Saturday night I ate some of the worst Italian food I've ever had. And I really only tasted bites of the "traditional" dishes my dining companions had, since Sweetness, KD and I ordered pizza.
We went to Yarusso Brothers' in St. Paul because Blondie (that's the name Macho Man has been calling her, and I like it) apparently "had my heart set on Italian and I wanted to try something new." I cannot deny that it was new to all of us save for Sweetness. And I'm all for trying something new. However, if I was to look at a restaurant's website and decide it would be best if I ate something before I left so as to be less hungry because not a goddamn thing on the menu looked remotely appetizing, it's not the kind of new place I'd try if I had my druthers. Reading some of these reviews didn't help, either.
There was bread on the table when we got there. It looked and tasted like D'Italiano. Though, I couldn't sit down right away because some dude was monkeying with the projection screen TV that was not used the entire time we were there. Thank God he was fixing it at that moment. KD and I ordered a carafe of the house Chianti. It looked, smelled and even kind of tasted like grape juice. Thankfully, it still got us buzzed like real wine would have.
I saw some plates as they were being served to the other diners in the room and I was terribly glad to be getting pizza.
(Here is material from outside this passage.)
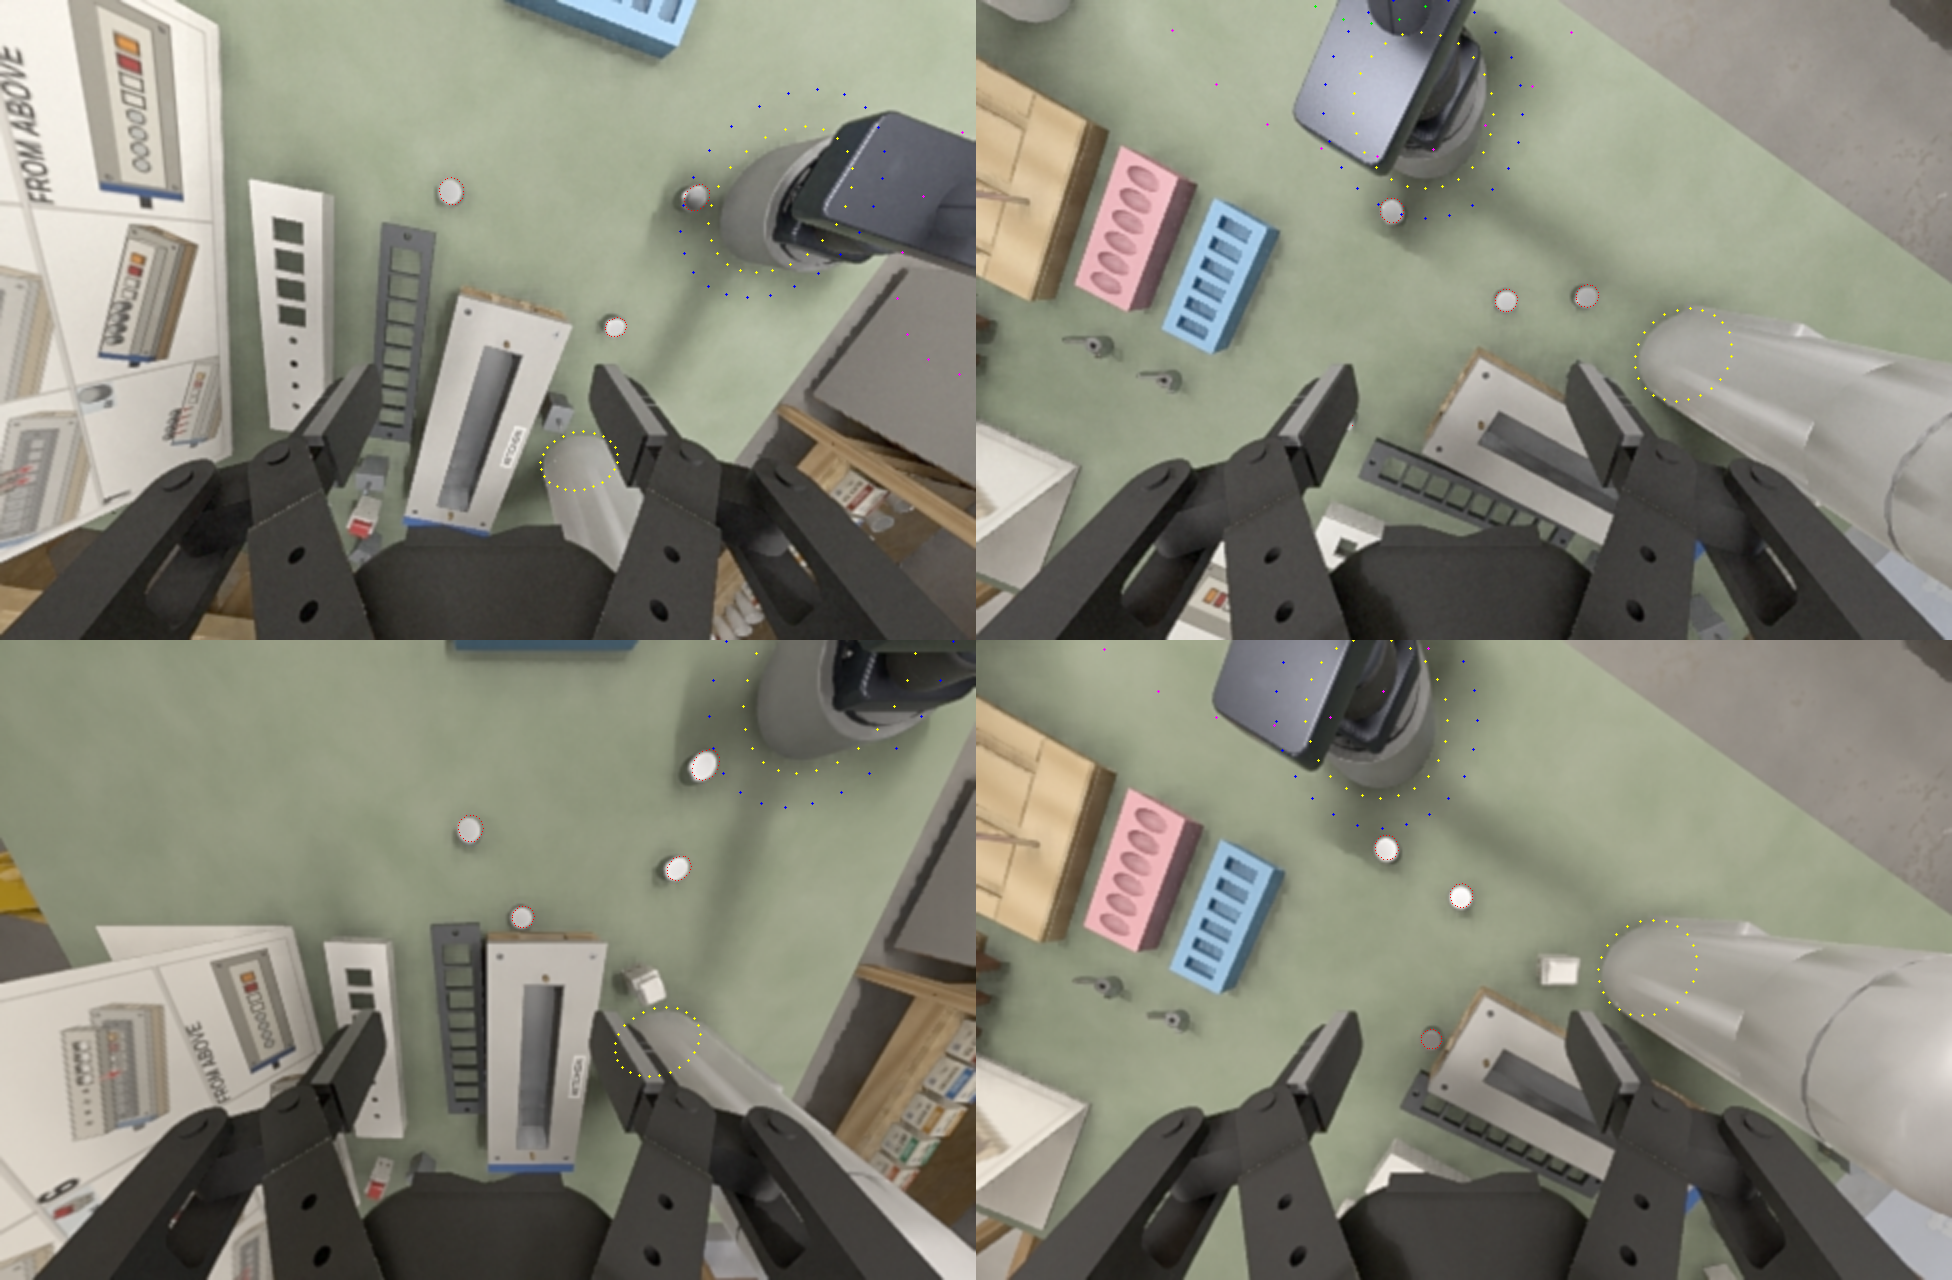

I don't know what you can do to a basic marinara sauce that would give it the color of the sauce at Yarusso's. It was an orangey brown. I mean, how the fuck do you screw up a basic marinara sauce? It's canned tomatoes, garlic, onion and maybe some Italian seasoning. I make it all the time and not once has it ever come out in a shade other than a lovely red. Yarusso's sauce looked like the sauce you'd seen in a can of SpaghettiO's.
As for the pizza ... the olives were good. I don't know why we did the whole charade of taking leftovers with us. Habit, maybe?
Oh! Then there's the clientele. We were in a room with other big parties. One was a "Happy 80th + 1 Birthday!" They were apparently doing some sort of toast at the end of the meal when some guy that was most likely older than my dad mooned the guest of honor. I did not see this with my own eyes and I thank the Good Lord Jeebus for this. Those were some klassy motherfuckers right there.
It can kind of suck having a friend who is a picky eater with less of an adventurous culinary spirit than my eight-year-old nephew. The kind of person, who when they order makes you so uncomfortable that you have to leave the table (I wish I'd thought of that). Of course, for Birthday Dinner Part Deux, she's chosen the restaurant that she refused to eat at for my birthday dinner a few years ago. That whole experience left me in tears for part of my birthday and resulted in my choosing a place that I hate with a passion. Oh, and a stomach ache, too. And you're damn right I'm still holding a grudge about it.